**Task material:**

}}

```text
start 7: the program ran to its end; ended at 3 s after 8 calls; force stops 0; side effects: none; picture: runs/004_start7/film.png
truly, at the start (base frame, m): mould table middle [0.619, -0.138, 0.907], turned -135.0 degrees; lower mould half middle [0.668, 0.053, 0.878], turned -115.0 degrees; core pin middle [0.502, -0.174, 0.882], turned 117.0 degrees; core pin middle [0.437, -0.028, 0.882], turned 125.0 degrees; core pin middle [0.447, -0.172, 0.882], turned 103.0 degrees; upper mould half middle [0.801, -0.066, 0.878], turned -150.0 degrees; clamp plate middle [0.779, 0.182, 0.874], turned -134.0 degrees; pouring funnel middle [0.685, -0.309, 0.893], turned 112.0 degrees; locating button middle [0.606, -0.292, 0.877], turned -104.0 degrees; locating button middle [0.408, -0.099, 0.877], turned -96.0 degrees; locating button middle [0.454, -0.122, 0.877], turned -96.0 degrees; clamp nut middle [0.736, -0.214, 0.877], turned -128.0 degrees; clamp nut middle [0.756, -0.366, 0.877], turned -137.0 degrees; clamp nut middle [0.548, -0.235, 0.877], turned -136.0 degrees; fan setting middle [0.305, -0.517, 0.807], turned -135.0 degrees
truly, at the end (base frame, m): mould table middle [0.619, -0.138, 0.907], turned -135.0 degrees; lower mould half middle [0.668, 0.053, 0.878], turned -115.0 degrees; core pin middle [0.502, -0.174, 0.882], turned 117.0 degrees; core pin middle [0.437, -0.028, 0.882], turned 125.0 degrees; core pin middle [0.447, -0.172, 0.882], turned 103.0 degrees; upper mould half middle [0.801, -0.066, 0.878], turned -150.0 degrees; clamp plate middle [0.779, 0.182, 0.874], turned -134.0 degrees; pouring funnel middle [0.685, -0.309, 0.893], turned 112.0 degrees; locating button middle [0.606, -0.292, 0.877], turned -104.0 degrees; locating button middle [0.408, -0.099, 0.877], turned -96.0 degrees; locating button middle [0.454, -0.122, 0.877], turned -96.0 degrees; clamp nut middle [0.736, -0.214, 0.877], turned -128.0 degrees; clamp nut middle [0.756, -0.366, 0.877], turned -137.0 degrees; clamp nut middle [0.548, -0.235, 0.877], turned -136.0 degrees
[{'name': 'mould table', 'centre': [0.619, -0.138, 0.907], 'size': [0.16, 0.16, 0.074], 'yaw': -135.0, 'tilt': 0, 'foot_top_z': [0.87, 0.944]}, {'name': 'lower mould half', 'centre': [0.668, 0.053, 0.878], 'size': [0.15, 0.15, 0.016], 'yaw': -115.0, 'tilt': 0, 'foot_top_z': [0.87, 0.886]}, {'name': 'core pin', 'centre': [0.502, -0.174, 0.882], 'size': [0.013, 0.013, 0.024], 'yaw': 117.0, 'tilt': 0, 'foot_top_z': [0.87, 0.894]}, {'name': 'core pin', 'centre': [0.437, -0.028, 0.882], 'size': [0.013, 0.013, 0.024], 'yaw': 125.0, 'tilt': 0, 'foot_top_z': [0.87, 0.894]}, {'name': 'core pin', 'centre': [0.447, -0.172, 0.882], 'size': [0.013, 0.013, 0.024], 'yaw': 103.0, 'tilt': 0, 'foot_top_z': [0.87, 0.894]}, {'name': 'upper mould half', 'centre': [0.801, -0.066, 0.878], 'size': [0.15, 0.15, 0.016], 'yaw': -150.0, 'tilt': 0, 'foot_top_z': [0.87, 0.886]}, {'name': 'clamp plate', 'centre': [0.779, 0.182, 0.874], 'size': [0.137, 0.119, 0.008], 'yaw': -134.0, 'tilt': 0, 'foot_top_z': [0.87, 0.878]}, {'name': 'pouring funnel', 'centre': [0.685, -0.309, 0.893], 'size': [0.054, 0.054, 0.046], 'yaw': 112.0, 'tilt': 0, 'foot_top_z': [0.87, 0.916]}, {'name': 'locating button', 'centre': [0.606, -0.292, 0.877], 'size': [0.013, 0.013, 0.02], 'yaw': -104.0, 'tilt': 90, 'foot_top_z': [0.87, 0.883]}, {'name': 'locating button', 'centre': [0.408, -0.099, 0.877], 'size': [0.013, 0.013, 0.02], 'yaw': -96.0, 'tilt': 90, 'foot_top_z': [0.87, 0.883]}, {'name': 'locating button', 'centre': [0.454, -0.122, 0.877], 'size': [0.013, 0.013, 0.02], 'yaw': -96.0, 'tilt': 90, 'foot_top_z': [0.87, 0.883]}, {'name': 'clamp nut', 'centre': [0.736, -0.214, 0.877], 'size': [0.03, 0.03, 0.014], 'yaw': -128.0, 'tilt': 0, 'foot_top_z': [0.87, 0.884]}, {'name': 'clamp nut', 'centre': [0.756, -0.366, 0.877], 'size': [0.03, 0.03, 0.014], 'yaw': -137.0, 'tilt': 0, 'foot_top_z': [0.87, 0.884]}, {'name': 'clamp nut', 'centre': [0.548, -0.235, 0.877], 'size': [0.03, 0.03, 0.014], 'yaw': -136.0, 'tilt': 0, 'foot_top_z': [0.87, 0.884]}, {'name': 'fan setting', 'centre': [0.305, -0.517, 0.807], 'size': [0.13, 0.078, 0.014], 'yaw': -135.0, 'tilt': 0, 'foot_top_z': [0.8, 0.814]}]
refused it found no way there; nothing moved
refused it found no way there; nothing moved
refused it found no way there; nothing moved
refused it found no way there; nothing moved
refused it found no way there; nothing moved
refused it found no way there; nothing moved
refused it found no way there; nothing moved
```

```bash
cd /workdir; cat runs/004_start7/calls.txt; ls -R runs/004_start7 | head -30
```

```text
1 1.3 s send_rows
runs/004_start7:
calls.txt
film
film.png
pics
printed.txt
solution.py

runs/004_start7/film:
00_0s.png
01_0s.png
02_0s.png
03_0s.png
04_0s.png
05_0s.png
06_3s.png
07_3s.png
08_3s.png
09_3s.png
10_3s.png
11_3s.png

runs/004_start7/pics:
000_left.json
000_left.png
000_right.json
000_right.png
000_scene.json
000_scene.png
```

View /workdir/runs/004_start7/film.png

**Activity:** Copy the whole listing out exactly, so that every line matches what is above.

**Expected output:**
}}

```text
start 7: the program ran to its end; ended at 3 s after 8 calls; force stops 0; side effects: none; picture: runs/004_start7/film.png
truly, at the start (base frame, m): mould table middle [0.619, -0.138, 0.907], turned -135.0 degrees; lower mould half middle [0.668, 0.053, 0.878], turned -115.0 degrees; core pin middle [0.502, -0.174, 0.882], turned 117.0 degrees; core pin middle [0.437, -0.028, 0.882], turned 125.0 degrees; core pin middle [0.447, -0.172, 0.882], turned 103.0 degrees; upper mould half middle [0.801, -0.066, 0.878], turned -150.0 degrees; clamp plate middle [0.779, 0.182, 0.874], turned -134.0 degrees; pouring funnel middle [0.685, -0.309, 0.893], turned 112.0 degrees; locating button middle [0.606, -0.292, 0.877], turned -104.0 degrees; locating button middle [0.408, -0.099, 0.877], turned -96.0 degrees; locating button middle [0.454, -0.122, 0.877], turned -96.0 degrees; clamp nut middle [0.736, -0.214, 0.877], turned -128.0 degrees; clamp nut middle [0.756, -0.366, 0.877], turned -137.0 degrees; clamp nut middle [0.548, -0.235, 0.877], turned -136.0 degrees; fan setting middle [0.305, -0.517, 0.807], turned -135.0 degrees
truly, at the end (base frame, m): mould table middle [0.619, -0.138, 0.907], turned -135.0 degrees; lower mould half middle [0.668, 0.053, 0.878], turned -115.0 degrees; core pin middle [0.502, -0.174, 0.882], turned 117.0 degrees; core pin middle [0.437, -0.028, 0.882], turned 125.0 degrees; core pin middle [0.447, -0.172, 0.882], turned 103.0 degrees; upper mould half middle [0.801, -0.066, 0.878], turned -150.0 degrees; clamp plate middle [0.779, 0.182, 0.874], turned -134.0 degrees; pouring funnel middle [0.685, -0.309, 0.893], turned 112.0 degrees; locating button middle [0.606, -0.292, 0.877], turned -104.0 degrees; locating button middle [0.408, -0.099, 0.877], turned -96.0 degrees; locating button middle [0.454, -0.122, 0.877], turned -96.0 degrees; clamp nut middle [0.736, -0.214, 0.877], turned -128.0 degrees; clamp nut middle [0.756, -0.366, 0.877], turned -137.0 degrees; clamp nut middle [0.548, -0.235, 0.877], turned -136.0 degrees
[{'name': 'mould table', 'centre': [0.619, -0.138, 0.907], 'size': [0.16, 0.16, 0.074], 'yaw': -135.0, 'tilt': 0, 'foot_top_z': [0.87, 0.944]}, {'name': 'lower mould half', 'centre': [0.668, 0.053, 0.878], 'size': [0.15, 0.15, 0.016], 'yaw': -115.0, 'tilt': 0, 'foot_top_z': [0.87, 0.886]}, {'name': 'core pin', 'centre': [0.502, -0.174, 0.882], 'size': [0.013, 0.013, 0.024], 'yaw': 117.0, 'tilt': 0, 'foot_top_z': [0.87, 0.894]}, {'name': 'core pin', 'centre': [0.437, -0.028, 0.882], 'size': [0.013, 0.013, 0.024], 'yaw': 125.0, 'tilt': 0, 'foot_top_z': [0.87, 0.894]}, {'name': 'core pin', 'centre': [0.447, -0.172, 0.882], 'size': [0.013, 0.013, 0.024], 'yaw': 103.0, 'tilt': 0, 'foot_top_z': [0.87, 0.894]}, {'name': 'upper mould half', 'centre': [0.801, -0.066, 0.878], 'size': [0.15, 0.15, 0.016], 'yaw': -150.0, 'tilt': 0, 'foot_top_z': [0.87, 0.886]}, {'name': 'clamp plate', 'centre': [0.779, 0.182, 0.874], 'size': [0.137, 0.119, 0.008], 'yaw': -134.0, 'tilt': 0, 'foot_top_z': [0.87, 0.878]}, {'name': 'pouring funnel', 'centre': [0.685, -0.309, 0.893], 'size': [0.054, 0.054, 0.046], 'yaw': 112.0, 'tilt': 0, 'foot_top_z': [0.87, 0.916]}, {'name': 'locating button', 'centre': [0.606, -0.292, 0.877], 'size': [0.013, 0.013, 0.02], 'yaw': -104.0, 'tilt': 90, 'foot_top_z': [0.87, 0.883]}, {'name': 'locating button', 'centre': [0.408, -0.099, 0.877], 'size': [0.013, 0.013, 0.02], 'yaw': -96.0, 'tilt': 90, 'foot_top_z': [0.87, 0.883]}, {'name': 'locating button', 'centre': [0.454, -0.122, 0.877], 'size': [0.013, 0.013, 0.02], 'yaw': -96.0, 'tilt': 90, 'foot_top_z': [0.87, 0.883]}, {'name': 'clamp nut', 'centre': [0.736, -0.214, 0.877], 'size': [0.03, 0.03, 0.014], 'yaw': -128.0, 'tilt': 0, 'foot_top_z': [0.87, 0.884]}, {'name': 'clamp nut', 'centre': [0.756, -0.366, 0.877], 'size': [0.03, 0.03, 0.014], 'yaw': -137.0, 'tilt': 0, 'foot_top_z': [0.87, 0.884]}, {'name': 'clamp nut', 'centre': [0.548, -0.235, 0.877], 'size': [0.03, 0.03, 0.014], 'yaw': -136.0, 'tilt': 0, 'foot_top_z': [0.87, 0.884]}, {'name': 'fan setting', 'centre': [0.305, -0.517, 0.807], 'size': [0.13, 0.078, 0.014], 'yaw': -135.0, 'tilt': 0, 'foot_top_z': [0.8, 0.814]}]
refused it found no way there; nothing moved
refused it found no way there; nothing moved
refused it found no way there; nothing moved
refused it found no way there; nothing moved
refused it found no way there; nothing moved
refused it found no way there; nothing moved
refused it found no way there; nothing moved
```

```bash
cd /workdir; cat runs/004_start7/calls.txt; ls -R runs/004_start7 | head -30
```

```text
1 1.3 s send_rows
runs/004_start7:
calls.txt
film
film.png
pics
printed.txt
solution.py

runs/004_start7/film:
00_0s.png
01_0s.png
02_0s.png
03_0s.png
04_0s.png
05_0s.png
06_3s.png
07_3s.png
08_3s.png
09_3s.png
10_3s.png
11_3s.png

runs/004_start7/pics:
000_left.json
000_left.png
000_right.json
000_right.png
000_scene.json
000_scene.png
```

View /workdir/runs/004_start7/film.png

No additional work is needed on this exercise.